Campbell walked every part of it.
His final destination was the jump drive, where Hannah was located. Her grav tank was modified, attached to equipment that would enhance and control her psychic potential. It struck Campbell as looking like an oversized coffin or a metallic mausoleum. If you cared to look through the view port at the girl’s agonized face in the green-tinted gel, you would see a spider-like network of metallic spines atop her shaven head, their ends piercing her skull, needle-like. It reminded him of some medieval torture device.
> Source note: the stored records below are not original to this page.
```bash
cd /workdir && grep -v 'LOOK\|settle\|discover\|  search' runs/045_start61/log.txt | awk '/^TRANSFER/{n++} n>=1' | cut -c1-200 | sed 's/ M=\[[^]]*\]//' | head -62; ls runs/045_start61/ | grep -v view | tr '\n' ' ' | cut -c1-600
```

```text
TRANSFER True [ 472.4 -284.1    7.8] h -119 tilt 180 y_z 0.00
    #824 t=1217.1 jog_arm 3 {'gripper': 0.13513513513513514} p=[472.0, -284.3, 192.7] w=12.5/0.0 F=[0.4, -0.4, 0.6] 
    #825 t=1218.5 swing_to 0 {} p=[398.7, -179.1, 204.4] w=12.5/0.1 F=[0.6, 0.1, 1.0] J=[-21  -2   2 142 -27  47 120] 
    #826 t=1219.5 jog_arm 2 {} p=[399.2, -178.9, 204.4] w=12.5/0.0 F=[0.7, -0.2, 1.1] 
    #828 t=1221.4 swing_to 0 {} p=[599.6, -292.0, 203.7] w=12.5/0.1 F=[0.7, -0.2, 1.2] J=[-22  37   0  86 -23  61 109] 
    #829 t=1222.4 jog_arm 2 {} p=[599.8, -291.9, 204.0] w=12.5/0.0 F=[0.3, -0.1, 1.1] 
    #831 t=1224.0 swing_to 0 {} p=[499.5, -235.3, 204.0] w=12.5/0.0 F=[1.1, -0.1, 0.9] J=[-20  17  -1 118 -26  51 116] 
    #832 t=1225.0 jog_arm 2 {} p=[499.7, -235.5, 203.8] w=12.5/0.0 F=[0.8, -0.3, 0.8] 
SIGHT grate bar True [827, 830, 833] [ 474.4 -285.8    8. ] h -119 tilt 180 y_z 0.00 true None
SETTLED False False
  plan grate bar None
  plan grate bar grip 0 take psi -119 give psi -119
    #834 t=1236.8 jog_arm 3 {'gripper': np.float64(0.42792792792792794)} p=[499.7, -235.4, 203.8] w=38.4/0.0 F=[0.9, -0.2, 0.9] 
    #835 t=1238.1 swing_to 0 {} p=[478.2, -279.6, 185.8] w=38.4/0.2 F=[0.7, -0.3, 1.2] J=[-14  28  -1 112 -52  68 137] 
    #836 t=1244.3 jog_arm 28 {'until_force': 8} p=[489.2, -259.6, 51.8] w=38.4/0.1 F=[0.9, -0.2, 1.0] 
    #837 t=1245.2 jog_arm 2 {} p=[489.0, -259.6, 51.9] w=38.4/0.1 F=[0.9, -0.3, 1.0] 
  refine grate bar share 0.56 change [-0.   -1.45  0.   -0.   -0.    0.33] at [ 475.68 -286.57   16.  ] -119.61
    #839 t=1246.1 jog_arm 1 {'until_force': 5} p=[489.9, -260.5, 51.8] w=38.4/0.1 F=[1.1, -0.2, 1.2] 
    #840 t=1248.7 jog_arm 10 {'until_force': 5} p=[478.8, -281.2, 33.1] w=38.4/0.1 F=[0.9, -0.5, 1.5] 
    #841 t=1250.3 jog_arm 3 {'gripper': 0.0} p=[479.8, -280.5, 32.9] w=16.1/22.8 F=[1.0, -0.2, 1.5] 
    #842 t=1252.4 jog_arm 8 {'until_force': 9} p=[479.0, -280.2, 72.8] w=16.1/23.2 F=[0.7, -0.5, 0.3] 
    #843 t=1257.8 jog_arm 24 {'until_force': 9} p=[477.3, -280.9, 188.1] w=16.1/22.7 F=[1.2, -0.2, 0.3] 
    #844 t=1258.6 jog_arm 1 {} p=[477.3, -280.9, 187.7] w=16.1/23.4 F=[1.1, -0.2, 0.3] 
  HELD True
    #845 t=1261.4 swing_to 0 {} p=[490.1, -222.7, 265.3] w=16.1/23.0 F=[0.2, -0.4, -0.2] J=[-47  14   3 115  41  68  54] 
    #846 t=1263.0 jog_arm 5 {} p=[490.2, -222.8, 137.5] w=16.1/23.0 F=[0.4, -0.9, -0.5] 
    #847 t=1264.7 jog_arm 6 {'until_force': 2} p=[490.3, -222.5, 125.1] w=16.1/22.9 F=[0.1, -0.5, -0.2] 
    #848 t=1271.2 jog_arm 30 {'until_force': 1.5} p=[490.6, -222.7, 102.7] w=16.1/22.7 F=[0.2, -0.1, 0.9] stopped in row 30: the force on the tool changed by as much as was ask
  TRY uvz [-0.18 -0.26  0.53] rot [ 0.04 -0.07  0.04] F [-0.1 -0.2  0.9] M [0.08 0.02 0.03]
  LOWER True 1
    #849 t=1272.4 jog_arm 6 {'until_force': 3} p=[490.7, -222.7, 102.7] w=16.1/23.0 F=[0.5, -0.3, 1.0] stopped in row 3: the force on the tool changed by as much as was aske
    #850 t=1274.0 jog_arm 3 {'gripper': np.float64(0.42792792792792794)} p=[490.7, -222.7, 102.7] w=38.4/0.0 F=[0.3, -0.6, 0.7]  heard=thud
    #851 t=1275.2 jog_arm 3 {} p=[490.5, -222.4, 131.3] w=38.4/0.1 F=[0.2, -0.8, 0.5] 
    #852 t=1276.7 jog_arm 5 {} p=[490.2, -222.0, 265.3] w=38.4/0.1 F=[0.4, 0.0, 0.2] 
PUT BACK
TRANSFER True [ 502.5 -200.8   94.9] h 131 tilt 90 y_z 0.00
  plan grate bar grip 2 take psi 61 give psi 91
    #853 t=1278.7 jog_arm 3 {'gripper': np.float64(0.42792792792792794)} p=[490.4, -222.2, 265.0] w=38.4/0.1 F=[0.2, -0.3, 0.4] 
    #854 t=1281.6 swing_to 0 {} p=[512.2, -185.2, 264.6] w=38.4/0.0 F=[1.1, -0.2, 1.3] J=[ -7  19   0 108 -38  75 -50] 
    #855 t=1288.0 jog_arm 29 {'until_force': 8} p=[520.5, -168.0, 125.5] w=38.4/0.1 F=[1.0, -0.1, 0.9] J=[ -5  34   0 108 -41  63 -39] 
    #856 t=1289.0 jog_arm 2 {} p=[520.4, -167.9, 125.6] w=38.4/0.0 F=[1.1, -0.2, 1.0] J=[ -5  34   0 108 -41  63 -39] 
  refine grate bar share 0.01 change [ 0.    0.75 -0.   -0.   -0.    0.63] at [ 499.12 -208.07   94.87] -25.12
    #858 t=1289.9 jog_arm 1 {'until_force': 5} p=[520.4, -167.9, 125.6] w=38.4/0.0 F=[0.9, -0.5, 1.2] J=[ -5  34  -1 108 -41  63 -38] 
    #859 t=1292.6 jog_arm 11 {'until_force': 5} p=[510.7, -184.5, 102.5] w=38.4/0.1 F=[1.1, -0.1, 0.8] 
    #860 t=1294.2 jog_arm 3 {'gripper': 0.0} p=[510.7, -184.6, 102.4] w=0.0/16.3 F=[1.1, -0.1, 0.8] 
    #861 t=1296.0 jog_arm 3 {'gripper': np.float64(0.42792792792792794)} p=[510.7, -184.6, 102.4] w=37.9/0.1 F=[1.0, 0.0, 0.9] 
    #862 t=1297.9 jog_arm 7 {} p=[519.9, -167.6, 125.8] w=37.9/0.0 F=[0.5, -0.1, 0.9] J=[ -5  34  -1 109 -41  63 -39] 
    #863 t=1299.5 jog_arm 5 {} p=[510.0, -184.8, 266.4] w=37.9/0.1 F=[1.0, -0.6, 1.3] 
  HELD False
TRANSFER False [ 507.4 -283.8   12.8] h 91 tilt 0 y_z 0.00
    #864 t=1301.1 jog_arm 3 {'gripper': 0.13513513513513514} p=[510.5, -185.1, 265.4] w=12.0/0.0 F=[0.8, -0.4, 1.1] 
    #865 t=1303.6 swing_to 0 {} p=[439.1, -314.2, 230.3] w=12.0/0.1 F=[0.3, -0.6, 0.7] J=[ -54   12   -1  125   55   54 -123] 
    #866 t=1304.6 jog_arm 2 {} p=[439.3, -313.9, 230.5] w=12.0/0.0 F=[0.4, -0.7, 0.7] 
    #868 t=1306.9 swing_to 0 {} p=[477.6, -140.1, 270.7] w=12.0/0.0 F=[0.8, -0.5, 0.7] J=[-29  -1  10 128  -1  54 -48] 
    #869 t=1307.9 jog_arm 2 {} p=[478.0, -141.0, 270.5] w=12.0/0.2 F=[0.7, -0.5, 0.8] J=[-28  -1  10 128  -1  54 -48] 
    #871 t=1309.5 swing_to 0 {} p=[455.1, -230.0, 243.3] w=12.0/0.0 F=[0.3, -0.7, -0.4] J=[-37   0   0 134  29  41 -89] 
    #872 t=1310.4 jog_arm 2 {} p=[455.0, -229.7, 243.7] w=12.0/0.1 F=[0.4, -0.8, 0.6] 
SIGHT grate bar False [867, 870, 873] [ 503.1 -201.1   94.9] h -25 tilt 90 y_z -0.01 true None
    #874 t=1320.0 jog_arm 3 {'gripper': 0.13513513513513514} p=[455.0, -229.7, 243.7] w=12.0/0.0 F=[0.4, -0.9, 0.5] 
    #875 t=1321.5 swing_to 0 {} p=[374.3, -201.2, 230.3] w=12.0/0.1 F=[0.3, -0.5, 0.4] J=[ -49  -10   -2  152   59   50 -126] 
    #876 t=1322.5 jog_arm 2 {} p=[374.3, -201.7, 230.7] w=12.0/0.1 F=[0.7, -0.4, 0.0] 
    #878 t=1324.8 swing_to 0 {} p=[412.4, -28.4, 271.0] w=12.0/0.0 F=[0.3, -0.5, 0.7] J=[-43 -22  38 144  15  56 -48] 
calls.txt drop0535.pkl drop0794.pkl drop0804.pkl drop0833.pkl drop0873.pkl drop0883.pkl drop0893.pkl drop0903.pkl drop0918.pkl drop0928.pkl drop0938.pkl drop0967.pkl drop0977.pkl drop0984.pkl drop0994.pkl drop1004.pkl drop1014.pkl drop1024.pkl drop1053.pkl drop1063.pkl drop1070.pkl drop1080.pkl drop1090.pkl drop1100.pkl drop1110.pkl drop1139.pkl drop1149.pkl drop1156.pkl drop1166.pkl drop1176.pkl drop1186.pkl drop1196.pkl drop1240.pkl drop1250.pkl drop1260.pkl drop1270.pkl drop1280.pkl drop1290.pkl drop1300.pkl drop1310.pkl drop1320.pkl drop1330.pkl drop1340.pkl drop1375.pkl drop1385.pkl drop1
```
Campbell didn’t enjoy visiting this area, and he found it disturbing that Rani enjoyed her work with Hannah so much.
“How is she?” he asked.
“All life signs are stable and she’s still sedated. When we are ready to jump, I will stimulate her as per protocol.”
Essentially, that meant she would torture the unconscious girl to produce the desired effect, a stimulation of her flight response.
“Good.” He left as quickly as he could, returning to the bridge and taking his seat.
“Right, everybody begin the preliminaries for the jump.”
That entailed a further round of system checks and confirmations after which he issued the order to prepare for jump.
“Ten minutes till jump. Grav couches, everyone.”
Grav couches were used for lower-g maneuvers and had been deemed suitable for the jump. Of course nobody knew for certain what would actually occur during a jump, or how it would affect the human body and mind. They were, in essence, guinea pigs.
“Good luck, everybody. Five minutes till jump.”